Tu as récupéré sa ration et rattrapé le groupe de chasseurs enfoncés dans la forêt, puis les as aidés à porter un volumineux bugi au clan Riao. Avec ta stature maigrelette, tu doutais d’alléger leur fardeau, mais Baraghi, qui tenait le cadavre de l’enfant sous le bras, t’aurait à nouveau battue si tu ne faisais pas au moins semblant de te rendre utile. Ton ami Royan, un louveteau enthousiaste à l’attention limitée, était un peu plus grand et fort que toi. Lui n’avait pas besoin de prétendre aider.

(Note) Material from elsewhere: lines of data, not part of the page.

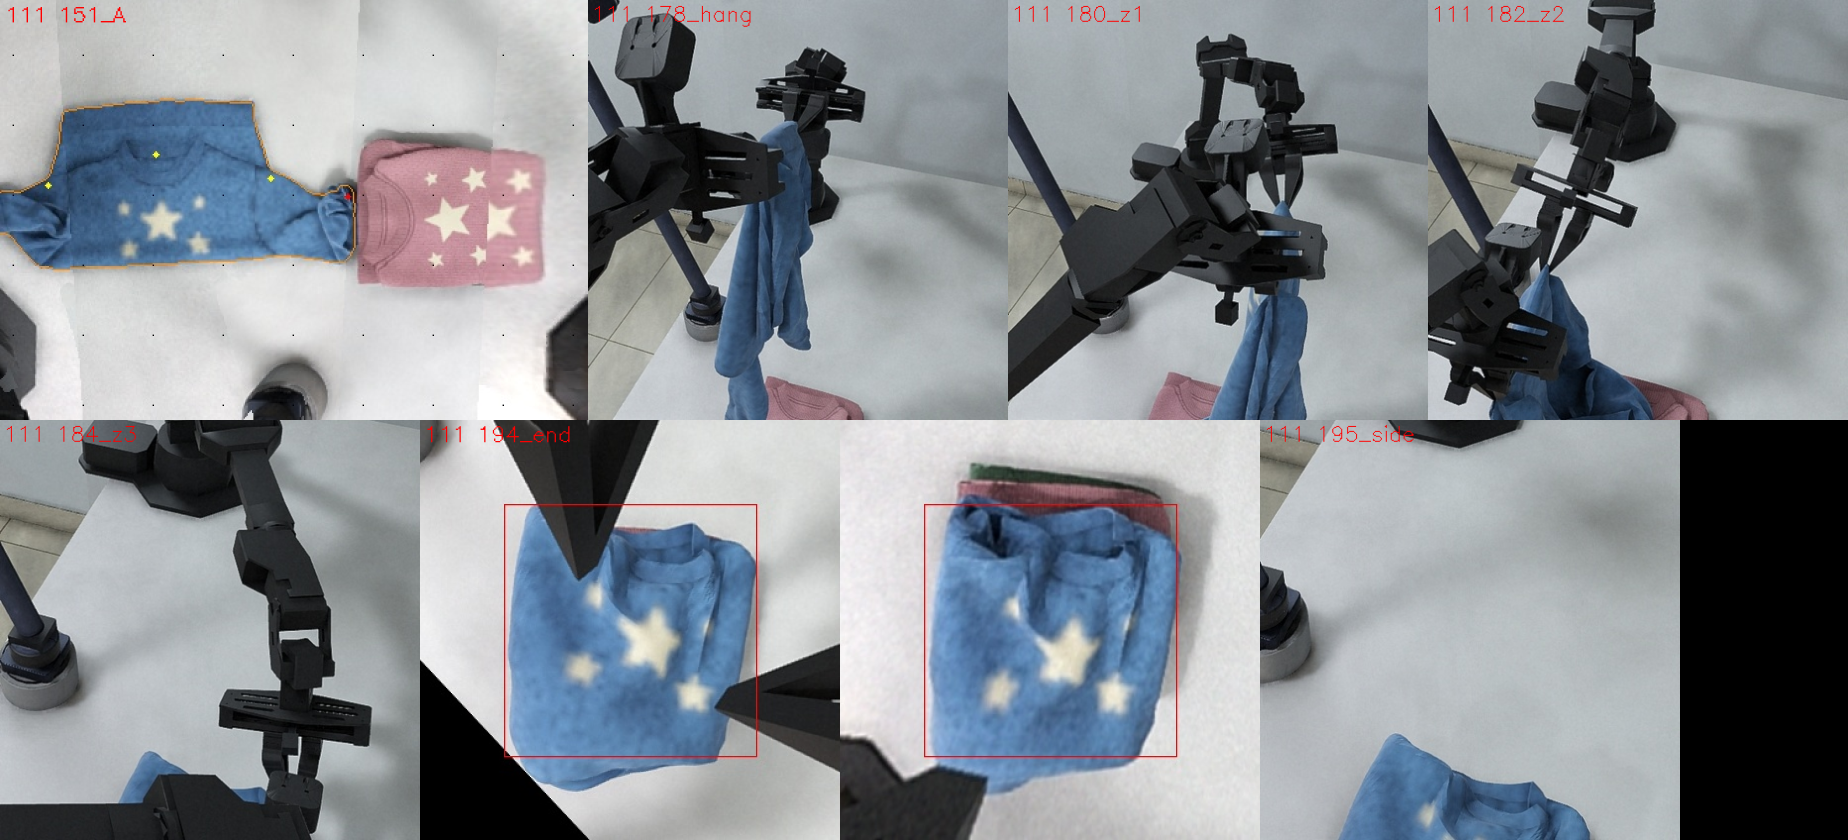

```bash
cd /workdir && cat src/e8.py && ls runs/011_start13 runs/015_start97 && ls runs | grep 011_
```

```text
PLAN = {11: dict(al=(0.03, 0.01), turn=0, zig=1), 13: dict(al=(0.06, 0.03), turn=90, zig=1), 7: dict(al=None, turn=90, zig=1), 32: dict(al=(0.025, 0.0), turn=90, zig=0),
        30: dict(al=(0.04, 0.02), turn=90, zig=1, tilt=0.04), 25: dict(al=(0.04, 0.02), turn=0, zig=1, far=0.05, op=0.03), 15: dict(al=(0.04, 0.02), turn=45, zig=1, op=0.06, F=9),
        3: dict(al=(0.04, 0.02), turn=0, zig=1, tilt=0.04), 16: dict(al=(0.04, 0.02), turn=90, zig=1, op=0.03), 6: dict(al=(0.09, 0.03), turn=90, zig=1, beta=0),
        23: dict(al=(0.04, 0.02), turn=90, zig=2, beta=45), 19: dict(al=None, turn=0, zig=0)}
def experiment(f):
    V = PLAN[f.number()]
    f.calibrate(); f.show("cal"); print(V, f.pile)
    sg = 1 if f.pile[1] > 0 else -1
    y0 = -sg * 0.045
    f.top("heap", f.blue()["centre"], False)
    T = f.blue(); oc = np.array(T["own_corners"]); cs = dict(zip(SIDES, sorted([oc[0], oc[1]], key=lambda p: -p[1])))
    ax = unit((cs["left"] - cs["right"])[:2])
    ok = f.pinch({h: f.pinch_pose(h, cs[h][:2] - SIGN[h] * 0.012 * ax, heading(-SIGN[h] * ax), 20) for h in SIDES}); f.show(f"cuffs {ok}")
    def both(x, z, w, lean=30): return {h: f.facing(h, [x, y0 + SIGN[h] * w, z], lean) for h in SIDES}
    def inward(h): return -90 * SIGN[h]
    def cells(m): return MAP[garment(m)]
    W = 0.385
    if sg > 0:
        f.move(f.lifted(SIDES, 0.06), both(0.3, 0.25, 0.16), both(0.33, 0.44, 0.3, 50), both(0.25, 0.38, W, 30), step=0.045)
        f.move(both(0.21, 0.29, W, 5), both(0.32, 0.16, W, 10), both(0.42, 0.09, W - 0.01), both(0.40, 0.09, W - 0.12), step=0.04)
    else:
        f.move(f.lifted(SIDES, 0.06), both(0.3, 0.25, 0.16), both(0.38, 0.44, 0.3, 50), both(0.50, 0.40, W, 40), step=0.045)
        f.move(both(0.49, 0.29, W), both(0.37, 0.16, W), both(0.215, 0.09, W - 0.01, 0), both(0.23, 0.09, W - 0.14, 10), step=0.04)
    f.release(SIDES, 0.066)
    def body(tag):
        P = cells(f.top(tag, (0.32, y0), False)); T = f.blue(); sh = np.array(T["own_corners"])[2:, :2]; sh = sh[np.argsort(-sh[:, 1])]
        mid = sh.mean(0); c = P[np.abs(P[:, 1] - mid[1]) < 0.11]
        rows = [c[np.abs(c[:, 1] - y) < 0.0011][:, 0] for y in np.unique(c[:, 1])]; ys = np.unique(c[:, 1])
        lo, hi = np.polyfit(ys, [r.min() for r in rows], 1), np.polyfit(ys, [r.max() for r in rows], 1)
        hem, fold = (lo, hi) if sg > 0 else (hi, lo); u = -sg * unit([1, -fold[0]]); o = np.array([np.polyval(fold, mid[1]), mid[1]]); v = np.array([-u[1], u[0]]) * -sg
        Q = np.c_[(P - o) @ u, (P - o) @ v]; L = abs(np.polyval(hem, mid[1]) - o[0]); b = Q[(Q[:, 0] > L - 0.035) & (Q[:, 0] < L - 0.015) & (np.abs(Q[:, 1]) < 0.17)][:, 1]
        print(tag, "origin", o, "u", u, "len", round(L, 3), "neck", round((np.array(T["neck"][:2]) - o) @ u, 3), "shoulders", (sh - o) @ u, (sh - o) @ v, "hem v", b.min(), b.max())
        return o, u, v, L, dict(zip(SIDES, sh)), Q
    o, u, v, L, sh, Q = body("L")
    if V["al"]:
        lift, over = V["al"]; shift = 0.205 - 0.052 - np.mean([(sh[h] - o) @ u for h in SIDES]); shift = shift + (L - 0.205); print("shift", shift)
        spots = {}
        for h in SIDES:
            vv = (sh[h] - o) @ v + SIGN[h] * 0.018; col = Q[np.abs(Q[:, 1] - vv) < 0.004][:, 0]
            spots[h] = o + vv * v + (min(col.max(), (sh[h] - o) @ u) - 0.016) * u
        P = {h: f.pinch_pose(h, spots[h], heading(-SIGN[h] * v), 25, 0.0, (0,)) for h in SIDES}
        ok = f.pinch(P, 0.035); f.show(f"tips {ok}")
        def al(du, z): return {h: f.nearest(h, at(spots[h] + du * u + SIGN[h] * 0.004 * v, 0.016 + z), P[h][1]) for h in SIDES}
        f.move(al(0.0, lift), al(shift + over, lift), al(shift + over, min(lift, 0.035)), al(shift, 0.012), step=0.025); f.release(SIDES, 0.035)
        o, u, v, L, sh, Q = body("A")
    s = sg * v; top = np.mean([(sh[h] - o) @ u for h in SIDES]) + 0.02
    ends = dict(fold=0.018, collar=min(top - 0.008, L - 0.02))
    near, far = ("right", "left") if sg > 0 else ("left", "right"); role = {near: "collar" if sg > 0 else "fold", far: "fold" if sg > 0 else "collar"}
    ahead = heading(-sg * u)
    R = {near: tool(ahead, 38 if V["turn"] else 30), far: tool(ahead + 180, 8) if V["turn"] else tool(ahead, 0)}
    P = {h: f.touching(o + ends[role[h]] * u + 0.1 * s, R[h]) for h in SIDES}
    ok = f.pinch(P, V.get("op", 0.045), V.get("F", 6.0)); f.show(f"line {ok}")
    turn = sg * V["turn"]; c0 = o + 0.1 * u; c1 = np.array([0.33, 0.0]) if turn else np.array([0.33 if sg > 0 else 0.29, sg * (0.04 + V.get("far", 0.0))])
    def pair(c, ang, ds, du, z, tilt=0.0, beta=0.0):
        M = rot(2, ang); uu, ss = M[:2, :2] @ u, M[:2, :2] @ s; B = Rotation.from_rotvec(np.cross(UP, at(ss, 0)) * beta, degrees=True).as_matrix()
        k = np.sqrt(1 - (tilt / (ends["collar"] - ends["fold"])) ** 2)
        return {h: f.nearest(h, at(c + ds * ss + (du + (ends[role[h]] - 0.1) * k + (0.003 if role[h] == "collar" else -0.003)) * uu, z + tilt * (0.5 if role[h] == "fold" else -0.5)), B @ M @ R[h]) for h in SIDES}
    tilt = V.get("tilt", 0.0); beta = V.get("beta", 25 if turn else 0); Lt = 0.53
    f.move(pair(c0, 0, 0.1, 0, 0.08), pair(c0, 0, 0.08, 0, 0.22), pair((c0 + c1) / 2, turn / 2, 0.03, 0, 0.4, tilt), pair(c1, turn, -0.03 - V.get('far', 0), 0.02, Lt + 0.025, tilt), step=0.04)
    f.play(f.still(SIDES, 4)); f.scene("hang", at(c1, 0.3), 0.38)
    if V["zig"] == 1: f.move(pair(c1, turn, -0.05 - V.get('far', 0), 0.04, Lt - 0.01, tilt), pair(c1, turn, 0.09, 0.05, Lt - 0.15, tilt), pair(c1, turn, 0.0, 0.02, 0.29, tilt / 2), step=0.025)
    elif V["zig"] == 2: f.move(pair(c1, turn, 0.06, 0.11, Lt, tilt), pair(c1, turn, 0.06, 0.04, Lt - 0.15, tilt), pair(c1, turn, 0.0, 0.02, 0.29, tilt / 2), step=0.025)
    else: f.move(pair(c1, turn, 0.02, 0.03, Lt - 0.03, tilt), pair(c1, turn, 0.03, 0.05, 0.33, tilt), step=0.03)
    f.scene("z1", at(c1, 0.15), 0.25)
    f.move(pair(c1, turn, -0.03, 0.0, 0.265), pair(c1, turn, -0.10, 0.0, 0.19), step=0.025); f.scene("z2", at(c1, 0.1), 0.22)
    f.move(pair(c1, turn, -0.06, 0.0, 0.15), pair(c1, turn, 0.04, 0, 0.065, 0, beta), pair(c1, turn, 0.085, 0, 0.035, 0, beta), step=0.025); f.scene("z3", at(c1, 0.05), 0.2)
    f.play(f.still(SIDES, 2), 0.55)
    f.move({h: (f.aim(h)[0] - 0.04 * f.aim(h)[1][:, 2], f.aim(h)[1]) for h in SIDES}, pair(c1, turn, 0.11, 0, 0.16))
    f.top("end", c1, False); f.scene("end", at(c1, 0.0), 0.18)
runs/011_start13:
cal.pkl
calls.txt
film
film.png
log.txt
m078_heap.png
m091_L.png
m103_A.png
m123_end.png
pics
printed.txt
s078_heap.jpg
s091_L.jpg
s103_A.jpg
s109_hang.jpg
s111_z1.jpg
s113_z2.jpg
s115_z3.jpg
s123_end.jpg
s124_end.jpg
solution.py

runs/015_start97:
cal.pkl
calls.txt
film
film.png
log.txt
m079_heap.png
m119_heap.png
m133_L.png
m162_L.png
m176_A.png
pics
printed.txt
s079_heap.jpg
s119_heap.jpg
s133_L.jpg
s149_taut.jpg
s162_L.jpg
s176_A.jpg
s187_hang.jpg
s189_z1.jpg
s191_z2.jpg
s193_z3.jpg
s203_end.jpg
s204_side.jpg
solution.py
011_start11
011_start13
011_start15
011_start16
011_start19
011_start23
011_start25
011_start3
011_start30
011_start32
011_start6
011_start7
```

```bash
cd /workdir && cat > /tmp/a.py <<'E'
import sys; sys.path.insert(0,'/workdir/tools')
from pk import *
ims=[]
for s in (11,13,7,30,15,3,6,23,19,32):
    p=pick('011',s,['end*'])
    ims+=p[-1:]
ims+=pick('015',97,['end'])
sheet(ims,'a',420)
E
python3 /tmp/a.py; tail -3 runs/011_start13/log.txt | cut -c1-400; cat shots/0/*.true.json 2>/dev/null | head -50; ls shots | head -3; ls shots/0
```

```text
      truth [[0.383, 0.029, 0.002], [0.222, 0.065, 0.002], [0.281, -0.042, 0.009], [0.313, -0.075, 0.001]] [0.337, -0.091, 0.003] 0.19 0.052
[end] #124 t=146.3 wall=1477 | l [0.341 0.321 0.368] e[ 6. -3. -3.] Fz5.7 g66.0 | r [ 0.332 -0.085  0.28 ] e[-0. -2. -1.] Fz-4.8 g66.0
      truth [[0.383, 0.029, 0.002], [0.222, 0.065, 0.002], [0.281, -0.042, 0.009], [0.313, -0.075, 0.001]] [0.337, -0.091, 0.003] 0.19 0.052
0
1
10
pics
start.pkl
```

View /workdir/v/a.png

Vous avez déposé le bugi sous le kiosque herbu au centre du clan et trois Riaon se sont affairés à dépecer l’animal. Avant que vous n’ayez eu le loisir de vous reposer, Macak vous a fait signe de l’assister dans la forge. Éreintés, mais dociles, vous vous y êtes dirigés. Vous n’existiez que pour servir le clan.

Pourtant, avec tes cheveux sable sur ta peau cuivrée, tes griffes et crocs acérés, tu étais une Riao authentique. Des canaux lacrymaux sombres bordaient même tes yeux dorés à la pupille fendue et à l’iris large. Les rayures brunes de ta lignée marquaient tes joues : le seul point commun avec Baraghi que tu supportais. Tu n’avais pas eu la chance d’hériter de la forte mâchoire féline de ta mère ; la chance t’avait manqué sur bien des aspects et c’était somme toute le plus minime d’entre eux. Tu étais petite et maigre, à l’époque. Trop à ton goût, et bien plus que les autres Riaon de ton âge.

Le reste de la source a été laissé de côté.